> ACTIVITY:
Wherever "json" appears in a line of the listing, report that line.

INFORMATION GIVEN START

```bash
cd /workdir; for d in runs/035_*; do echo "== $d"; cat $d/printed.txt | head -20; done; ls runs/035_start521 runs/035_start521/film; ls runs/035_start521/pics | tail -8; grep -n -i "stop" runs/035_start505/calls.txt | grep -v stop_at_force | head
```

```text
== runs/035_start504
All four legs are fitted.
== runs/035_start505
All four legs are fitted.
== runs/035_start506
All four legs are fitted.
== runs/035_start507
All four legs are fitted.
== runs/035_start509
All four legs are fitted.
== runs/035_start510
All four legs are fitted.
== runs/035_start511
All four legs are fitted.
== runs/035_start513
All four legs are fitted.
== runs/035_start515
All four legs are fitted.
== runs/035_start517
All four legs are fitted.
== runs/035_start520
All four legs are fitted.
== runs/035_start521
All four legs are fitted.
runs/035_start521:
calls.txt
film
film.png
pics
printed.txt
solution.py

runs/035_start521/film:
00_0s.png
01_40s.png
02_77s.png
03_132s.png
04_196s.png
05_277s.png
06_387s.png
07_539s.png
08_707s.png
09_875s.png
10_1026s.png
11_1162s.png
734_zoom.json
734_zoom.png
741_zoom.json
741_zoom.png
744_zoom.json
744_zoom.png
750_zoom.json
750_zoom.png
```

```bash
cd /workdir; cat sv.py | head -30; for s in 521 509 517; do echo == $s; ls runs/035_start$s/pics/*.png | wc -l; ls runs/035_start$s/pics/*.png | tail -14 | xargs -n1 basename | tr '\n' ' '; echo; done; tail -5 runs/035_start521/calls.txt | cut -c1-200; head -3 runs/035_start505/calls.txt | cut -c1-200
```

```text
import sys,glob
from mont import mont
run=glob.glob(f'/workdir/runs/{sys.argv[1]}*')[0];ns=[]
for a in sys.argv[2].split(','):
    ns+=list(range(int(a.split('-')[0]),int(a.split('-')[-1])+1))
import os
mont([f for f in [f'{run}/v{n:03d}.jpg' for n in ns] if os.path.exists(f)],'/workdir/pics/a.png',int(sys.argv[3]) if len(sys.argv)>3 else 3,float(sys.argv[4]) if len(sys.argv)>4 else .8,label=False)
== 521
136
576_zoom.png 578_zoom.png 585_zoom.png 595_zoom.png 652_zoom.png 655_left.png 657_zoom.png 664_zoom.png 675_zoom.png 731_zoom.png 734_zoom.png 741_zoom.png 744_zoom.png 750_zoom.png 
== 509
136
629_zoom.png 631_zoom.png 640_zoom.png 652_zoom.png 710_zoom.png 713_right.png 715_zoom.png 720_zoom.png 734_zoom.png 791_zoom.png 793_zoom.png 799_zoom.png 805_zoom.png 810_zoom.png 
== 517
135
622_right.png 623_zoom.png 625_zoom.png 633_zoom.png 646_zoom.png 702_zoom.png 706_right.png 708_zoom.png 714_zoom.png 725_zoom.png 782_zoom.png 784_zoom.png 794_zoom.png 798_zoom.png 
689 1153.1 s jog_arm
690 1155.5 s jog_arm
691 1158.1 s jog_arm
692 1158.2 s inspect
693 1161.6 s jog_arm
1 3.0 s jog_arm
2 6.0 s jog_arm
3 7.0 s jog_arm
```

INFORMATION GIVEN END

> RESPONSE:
734_zoom.json
741_zoom.json
744_zoom.json
750_zoom.json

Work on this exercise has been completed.